One and a half years.

On Saturday we went to a lovely engagement party.  And the boys ticked over to eighteen months old.  One and a half years.  It feels like they’ve been here a great deal longer.  I like that when people ask ‘are they twins?’ and then ‘how old are they?’ I can now say ‘one and a half’.  Because I really don’t want to be one of those people who refer to their children as ’54 months old’.  I suppose I’ll keep calling them 1.5 until they’re nearly and 2 and then switch to that.

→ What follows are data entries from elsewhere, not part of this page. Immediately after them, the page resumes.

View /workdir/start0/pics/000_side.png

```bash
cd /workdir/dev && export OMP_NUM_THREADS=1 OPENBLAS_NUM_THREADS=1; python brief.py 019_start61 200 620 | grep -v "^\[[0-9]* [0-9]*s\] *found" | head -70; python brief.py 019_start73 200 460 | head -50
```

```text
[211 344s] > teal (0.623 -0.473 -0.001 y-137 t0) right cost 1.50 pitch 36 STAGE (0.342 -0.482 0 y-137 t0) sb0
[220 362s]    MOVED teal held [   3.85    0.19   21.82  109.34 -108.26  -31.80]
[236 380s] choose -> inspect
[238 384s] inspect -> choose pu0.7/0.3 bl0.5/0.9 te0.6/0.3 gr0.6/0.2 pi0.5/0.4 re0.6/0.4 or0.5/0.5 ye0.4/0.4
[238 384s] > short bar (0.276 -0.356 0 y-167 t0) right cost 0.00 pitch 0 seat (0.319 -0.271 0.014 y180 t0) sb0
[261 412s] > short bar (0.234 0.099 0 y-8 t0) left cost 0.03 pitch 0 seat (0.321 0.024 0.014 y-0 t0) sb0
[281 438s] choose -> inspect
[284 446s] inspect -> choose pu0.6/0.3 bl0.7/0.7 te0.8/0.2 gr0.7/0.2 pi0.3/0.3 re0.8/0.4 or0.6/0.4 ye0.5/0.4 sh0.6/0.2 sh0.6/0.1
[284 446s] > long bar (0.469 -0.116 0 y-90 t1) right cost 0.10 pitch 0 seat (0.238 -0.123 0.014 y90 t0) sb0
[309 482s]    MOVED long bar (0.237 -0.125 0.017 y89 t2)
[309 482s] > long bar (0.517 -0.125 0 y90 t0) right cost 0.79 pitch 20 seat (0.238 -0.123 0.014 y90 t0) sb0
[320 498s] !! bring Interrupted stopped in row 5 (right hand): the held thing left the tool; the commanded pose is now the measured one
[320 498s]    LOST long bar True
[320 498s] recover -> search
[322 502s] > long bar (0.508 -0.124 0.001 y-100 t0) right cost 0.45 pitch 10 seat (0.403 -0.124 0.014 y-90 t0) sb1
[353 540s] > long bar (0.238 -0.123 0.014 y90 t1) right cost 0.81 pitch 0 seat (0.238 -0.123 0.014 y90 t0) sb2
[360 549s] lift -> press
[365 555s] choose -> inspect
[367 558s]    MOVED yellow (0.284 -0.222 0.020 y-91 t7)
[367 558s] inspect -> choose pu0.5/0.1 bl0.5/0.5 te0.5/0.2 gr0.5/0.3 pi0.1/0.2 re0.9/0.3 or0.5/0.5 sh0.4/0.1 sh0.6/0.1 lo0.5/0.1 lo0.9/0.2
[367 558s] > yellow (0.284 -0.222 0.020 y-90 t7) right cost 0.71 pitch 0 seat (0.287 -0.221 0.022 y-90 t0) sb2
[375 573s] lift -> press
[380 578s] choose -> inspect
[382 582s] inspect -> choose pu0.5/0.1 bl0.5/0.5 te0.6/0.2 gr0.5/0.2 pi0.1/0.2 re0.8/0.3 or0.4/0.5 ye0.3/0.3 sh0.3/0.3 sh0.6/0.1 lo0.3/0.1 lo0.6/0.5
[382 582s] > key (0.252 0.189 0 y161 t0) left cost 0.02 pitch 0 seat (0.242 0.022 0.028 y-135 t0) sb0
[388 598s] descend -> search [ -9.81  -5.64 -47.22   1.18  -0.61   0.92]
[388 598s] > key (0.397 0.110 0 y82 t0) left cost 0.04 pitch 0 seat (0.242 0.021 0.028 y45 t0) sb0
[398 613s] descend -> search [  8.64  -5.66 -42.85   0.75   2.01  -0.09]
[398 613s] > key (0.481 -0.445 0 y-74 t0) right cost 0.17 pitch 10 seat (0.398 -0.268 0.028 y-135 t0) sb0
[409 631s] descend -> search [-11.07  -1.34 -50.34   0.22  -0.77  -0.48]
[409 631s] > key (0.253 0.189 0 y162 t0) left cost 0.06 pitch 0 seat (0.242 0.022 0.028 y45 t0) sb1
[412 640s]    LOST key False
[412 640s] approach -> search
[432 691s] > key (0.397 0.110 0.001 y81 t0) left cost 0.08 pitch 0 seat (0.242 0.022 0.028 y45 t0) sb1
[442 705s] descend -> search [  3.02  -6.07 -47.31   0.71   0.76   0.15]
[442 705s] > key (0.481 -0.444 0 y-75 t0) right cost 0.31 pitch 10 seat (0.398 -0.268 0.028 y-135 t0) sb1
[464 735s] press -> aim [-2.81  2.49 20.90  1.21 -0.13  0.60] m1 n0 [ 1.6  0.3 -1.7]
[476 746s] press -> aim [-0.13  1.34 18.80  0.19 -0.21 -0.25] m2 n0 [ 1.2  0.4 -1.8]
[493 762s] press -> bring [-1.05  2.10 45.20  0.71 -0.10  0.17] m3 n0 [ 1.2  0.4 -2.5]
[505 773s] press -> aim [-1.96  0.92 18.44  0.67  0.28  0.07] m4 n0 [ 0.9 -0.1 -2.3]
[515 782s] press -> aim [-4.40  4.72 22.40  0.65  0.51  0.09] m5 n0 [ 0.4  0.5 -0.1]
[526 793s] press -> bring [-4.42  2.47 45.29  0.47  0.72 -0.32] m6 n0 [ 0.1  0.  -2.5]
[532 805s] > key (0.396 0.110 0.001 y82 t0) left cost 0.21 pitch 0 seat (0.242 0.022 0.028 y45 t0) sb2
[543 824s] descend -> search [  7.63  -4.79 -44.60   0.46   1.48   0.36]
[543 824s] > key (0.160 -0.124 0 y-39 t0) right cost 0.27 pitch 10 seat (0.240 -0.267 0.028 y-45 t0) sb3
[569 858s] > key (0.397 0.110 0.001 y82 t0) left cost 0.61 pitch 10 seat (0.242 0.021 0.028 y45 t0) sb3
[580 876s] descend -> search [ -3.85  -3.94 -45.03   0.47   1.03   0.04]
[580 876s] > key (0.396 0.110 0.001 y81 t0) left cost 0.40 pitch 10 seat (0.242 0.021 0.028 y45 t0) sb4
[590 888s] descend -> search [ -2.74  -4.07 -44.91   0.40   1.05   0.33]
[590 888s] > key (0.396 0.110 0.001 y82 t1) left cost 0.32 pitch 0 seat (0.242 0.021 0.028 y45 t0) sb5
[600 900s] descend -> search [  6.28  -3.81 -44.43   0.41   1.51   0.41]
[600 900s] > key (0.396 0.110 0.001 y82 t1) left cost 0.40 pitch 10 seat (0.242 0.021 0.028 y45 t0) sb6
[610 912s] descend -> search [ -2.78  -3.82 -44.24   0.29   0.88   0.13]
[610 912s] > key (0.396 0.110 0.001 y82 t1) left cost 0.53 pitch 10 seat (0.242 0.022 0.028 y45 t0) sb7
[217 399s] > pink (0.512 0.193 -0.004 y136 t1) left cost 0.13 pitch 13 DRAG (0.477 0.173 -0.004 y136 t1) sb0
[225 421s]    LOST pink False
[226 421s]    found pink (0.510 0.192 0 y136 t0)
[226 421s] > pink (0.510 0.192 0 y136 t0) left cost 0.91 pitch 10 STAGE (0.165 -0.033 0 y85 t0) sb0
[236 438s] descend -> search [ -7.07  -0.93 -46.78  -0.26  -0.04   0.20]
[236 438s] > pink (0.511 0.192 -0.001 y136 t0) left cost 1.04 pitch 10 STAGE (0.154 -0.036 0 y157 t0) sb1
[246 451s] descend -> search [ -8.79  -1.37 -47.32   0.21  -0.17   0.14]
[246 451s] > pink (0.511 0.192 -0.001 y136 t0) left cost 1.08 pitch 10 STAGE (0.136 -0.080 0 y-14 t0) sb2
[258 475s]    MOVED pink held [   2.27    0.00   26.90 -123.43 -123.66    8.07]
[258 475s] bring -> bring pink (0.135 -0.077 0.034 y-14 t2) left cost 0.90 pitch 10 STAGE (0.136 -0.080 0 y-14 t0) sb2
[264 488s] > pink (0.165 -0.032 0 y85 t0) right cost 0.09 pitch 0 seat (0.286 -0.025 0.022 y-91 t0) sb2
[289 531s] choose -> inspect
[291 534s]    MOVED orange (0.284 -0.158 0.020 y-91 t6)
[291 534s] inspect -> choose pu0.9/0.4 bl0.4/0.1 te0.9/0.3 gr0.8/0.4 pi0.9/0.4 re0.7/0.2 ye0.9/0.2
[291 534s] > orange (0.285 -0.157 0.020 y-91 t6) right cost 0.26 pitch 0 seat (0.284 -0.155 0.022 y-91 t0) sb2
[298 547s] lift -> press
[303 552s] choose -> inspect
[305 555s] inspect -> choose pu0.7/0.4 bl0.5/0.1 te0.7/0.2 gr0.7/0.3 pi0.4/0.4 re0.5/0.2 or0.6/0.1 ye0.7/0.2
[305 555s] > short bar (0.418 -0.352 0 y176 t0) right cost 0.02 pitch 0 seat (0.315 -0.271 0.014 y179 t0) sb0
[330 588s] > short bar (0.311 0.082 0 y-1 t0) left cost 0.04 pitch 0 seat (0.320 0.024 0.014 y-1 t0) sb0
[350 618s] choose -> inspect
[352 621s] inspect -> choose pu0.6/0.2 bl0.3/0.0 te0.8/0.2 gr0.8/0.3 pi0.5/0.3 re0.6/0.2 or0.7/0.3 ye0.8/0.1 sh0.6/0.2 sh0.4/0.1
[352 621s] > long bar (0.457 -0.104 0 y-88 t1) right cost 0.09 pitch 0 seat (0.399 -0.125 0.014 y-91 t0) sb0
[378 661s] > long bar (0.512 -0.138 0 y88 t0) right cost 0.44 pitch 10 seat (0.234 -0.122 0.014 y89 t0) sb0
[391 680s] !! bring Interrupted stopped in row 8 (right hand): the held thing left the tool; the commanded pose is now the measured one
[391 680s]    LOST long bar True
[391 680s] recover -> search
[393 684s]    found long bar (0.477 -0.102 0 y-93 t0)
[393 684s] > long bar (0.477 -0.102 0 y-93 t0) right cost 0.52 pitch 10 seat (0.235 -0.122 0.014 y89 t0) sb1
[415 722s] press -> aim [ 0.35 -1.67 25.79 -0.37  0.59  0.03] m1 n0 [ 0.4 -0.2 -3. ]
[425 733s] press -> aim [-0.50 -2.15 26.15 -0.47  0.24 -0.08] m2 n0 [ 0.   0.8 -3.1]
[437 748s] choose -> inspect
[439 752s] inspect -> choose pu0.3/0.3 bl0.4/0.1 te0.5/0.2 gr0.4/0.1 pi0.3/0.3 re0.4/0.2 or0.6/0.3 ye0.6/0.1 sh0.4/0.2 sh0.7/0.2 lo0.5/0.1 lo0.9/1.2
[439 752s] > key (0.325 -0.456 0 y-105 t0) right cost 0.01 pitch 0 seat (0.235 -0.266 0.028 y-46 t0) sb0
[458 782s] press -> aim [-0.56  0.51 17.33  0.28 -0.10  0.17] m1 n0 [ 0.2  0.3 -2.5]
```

In the approximately 547 days that they have been on this planet, we have had the best of times and the worst of times.  I could compile a fairly comprehensive list of all the things I cannot do, absolutely suck at and eff up on a regular basis.  I’m struggling to think of one thing that I do well other than vacuum – I’m pretty useful with the Dyson which is lucky when you see the carnage I have to get rid of every day.  And I must credit the boys with improving my ability to clean the house in record timing.  I used to swan about on a Saturday, drinking bubbly after completing a room, watching “Midsomer Murders” as I went and generally feeling like it was the most time consuming arduous job on the planet.  And we have a tiny house.  But now, I can whip it into shape in under an hour.  Here’s a few more things they’ve taught me –

There is no sense of danger.
There is no sense of danger.
  • it doesn’t matter how cute the clothes are, it won’t help them sleep.  But at least they will look cute while they’re awake for hours on end.
  • it doesn’t matter how good your pram is, you’ll always find ways it could be improved.  I should know, I’ve had a few.
  • it doesn’t matter if you don’t get out of your pyjamas until midday or even at all.  Even when they’re one and a half.
  • nothing really matters except that you got through the day.  As my dear nan would say ‘the world will go around just the same’.  It really will.  And before you know it, you’ll be missing the days when you could put them on the floor and they’d stay there.
  • every age and stage will have its challenges, but they will pass.  I sometimes look back and think ‘oh gee that was hard’ or ‘this is harder than it was then’ but really, it’s always hard to some degree, it’s just the challenge is different.  It used to be that they couldn’t do anything for themselves, now it’s that they want to do everything for themselves – including pulling the oven apart.
  • that blowflies are the best toys.
  • that flowers are the most beautiful, amazing things ever invented and need to be smelt, picked and pointed at.
  • that outside is better than inside.
  • that the world is full of wonder and delight and I should just slow down and ‘be’ in every moment.
  • that there really is nothing better than watching your baby sleep.  Even if it has taken the best part of the day to achieve and they refuse to sleep anywhere else but on you.  Even when they’re one and a half.
"Attachment parenting"?  Or "it works"?
“Attachment parenting”? Or “it works”?

On Sunday morning we had brunch (how very cosmopolitan of us?) with a dear friend.  She cooked up a feast and it was delicious.  After we’d wrangled the boys back in the car and apologised profusely for the mess they’d made and the bother we’d been (she assured us we weren’t and I believed her, because that’s the thing about good friends) we were stopped at the traffic lights trying to read the map and remember where to go despite me having lived just off that road for nigh on two years when we spied a man pushing a twin pram which,  incidentally,  was the same brand as (one of) ours – a Bugaboo Donkey – apparently the Rolls Royce of prams (I could suggest a few improvements).  They must have been tiny babies because they were still in the bassinet contraption and I was little bit jealous.  I’d like to have my babies that age again armed with what I know now so that I could just ‘be’ a bit more and worry a lot less.  I reckon that bloke had it all in hand though – he was really well dressed (clean clothes that actually matched and looked like a well put together outfit), looked cool, calm and collected and was even walking his dog off the lead.  That only happens on our good days.  Even one and half years in.